Pour ceux qui ont le courage ou veulent se recycler dans la confection de jaquettes brodées, les vingt-neuf minutes de Dazed and Confused en live et un patron à la guitare:
«What Is and What Should Never Be», sur «II» (1969):
Deuxième morceau du deuxième album, planqué après Whole Lotta Love,What is… est caractéristique de II : un titre à double vitesse, lent puis speed, avec dans la charnière un dépoussiérage complet -changement de thème, de tempo et d’intensité, sorte de deux chansons en une. On notera, dans celui-ci, un lent solo de slide, tellement réussi qu’on s’y ennuie, l’apparition du gong, dont les reflets cuivrés éclairent en halo la silhouette de Bonham en concert, et surtout la naissance d’une certaine proximité guitare-batterie, médiator et baguette frottant et tapant ensemble les breaks de l’outro, timidement, comme un grattement à la porte de la fusion et du metal.
«Moby Dick», sur «II» (1969):
Certes, Moby Dick est un titre plus populaire dans le genre «chanson à riff», mais c’est pas tous les jours qu’on entend trois minutes de batterie pure, la plupart du temps jouée sans baguette, peau contre peau, un riff en «drop D» (descente d’un ton de la corde de mi grave, un principe ultracourant de nos jours chez les métalleux qui veulent tirer vers le grave, la puissance et une certaine idée de la facilité digitale dans les accords de quinte -cet avis n’engage que son auteur, le journal dégageant sa responsabilité de ce genre de propos) [on comprend toujours rien, ndlc] et un bruit de médiator audible à chaque attaque de la corde de mi… de ré, pardon.
Bonus pour ceux qui n’ont pas la chance de squatter les studios de répète, de faire des emplettes à la Baguetterie ou qui vivent à la campagne loin des bruits de marteaux-piqueurs: Moby Dick en concert, dix minutes de batterie:
«Celebration Day», sur «III» (1970):
C’est la fête aux guitares fofolles (archicompressées, slide, avec des feedback étranges…) rejetées dans les pans et aux voix dédoublées de Plant bourrées d’effets quand basse sautillante et batterie découpent le centre du paysage auditif. La chanson permet aussi d’entrer dans la valse de titraille des œuvres du Zeppelin: un album intitulé Houses of the Holy pour une chanson Houses of the Holy située sur un autre album (Physical Graffiti) et un album live Celebration Day où la chanson Celebration Day n’apparaît pas… Il ne faut pas non plus confondre la chanson Bron Y-Aur Stomp et Bron Y-Aur (sans stomp), placée trois albums plus loin.

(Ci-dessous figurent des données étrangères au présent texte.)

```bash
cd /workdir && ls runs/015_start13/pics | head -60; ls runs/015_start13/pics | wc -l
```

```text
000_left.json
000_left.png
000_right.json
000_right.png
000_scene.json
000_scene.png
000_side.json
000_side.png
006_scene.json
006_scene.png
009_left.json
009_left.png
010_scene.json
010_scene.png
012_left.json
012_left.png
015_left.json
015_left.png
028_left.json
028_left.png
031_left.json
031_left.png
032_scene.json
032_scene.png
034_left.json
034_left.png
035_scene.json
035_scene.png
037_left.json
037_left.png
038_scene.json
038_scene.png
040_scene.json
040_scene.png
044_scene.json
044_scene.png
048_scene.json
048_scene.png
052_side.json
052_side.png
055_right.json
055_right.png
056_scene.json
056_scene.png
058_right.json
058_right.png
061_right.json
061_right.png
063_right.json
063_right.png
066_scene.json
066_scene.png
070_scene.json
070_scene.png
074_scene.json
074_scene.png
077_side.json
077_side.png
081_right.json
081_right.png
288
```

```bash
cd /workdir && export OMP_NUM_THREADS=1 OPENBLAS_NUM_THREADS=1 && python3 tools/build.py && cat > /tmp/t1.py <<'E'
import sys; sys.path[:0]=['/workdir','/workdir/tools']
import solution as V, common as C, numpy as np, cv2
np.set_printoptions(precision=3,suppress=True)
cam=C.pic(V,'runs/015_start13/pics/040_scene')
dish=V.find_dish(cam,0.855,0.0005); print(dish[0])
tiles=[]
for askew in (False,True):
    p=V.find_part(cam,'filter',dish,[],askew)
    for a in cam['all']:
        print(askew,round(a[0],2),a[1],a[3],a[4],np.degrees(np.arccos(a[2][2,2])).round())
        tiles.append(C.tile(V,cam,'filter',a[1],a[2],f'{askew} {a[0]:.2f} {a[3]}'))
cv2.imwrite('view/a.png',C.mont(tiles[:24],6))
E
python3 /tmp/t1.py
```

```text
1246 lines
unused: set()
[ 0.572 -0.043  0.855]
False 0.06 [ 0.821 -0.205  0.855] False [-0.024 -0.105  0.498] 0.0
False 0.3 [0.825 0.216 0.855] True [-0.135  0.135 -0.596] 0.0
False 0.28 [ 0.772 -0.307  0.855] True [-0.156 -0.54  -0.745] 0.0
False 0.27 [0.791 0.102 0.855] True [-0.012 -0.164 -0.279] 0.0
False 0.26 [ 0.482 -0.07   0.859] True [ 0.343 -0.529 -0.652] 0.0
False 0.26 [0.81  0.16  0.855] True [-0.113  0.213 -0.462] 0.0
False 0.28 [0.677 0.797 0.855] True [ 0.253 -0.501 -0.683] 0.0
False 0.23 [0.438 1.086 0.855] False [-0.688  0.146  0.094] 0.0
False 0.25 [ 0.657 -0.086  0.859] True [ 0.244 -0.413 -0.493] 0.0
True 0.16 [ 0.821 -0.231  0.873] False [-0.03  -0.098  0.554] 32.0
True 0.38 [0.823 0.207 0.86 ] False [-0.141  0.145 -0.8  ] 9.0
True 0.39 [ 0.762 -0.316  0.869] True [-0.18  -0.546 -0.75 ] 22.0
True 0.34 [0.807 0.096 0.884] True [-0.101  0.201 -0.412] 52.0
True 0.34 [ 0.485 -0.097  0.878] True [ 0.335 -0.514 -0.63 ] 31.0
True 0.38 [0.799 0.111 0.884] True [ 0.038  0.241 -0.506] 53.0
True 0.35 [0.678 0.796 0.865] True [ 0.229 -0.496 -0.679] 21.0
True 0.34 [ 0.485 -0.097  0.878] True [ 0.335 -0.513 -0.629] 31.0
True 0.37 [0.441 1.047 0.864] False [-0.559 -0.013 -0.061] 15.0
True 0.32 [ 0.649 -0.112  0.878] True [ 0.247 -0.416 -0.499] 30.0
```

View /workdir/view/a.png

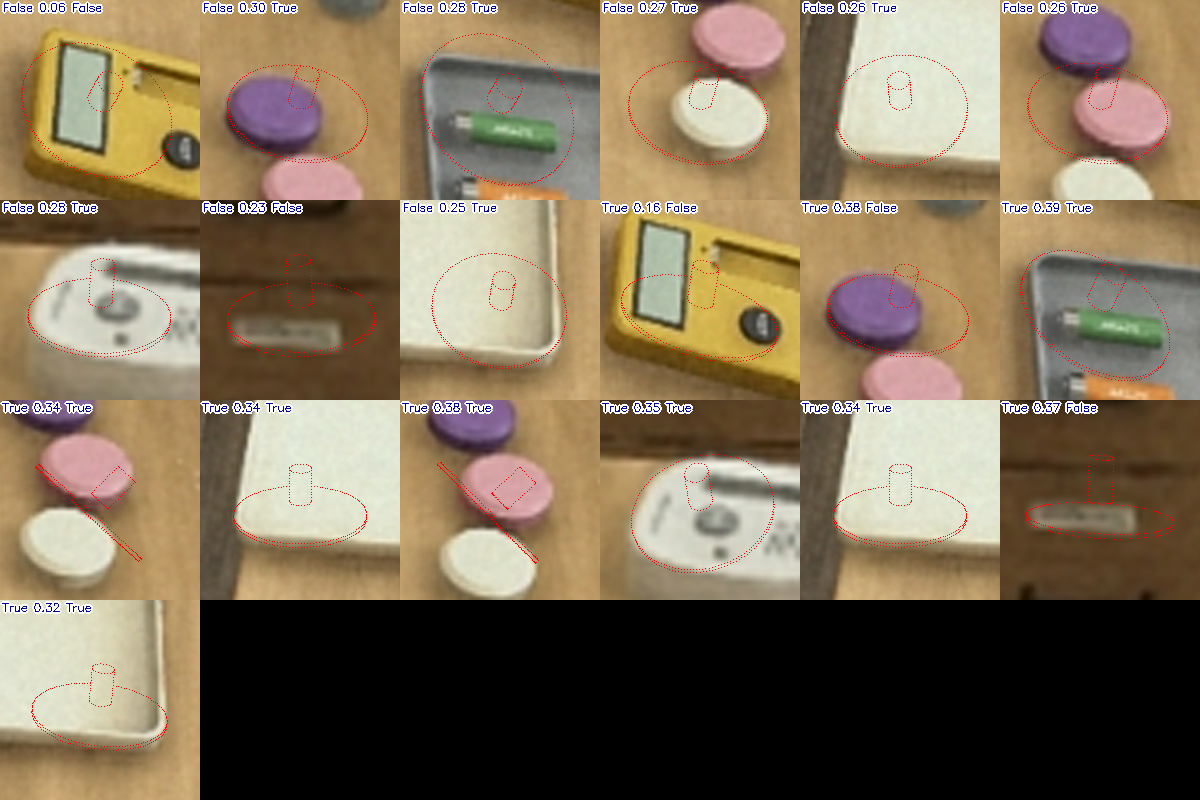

L’album III contient aussi le grand moment de Jimmy Page en studio : le solo de Since I’ve Been Loving You et ses trois bends de deux tons. L’insulte et les pleurs sont des réactions fréquentes à l’écoute de ce solo.
«Gallows Pole», sur «III» (1970):
Led Zeppelin a souvent emprunté ou repris les riffs de bluesmen, tels Willie Dixon ou Howlin' Wolf. Dans III, pensé et en partie composé dans un cottage sans eau ni électricité en 1970, c’est le folk qui a inspiré Jimmy Page et Robert Plant. Après les expérimentations (I) et le rock lourd (II), le groupe évolue avec une moitié d’album presqu’entièrement acoustique, et continuera de grandir dans IV pour arriver à maturité dans Houses of the Holy.Gallows Pole, traditionnel folk, est ici prétexte à un fourre-tout majeur (voix de Plant scandée blues sur des arpèges ruraux avec une pédale à la basse), chaque nouveau couplet apportant une incongruité pourtant évidente, jusqu’aux chœurs tribaux et au chorus de gratte vrillant les aigus.
On attend maintenant la réédition des autres albums pour continuer cette playlist.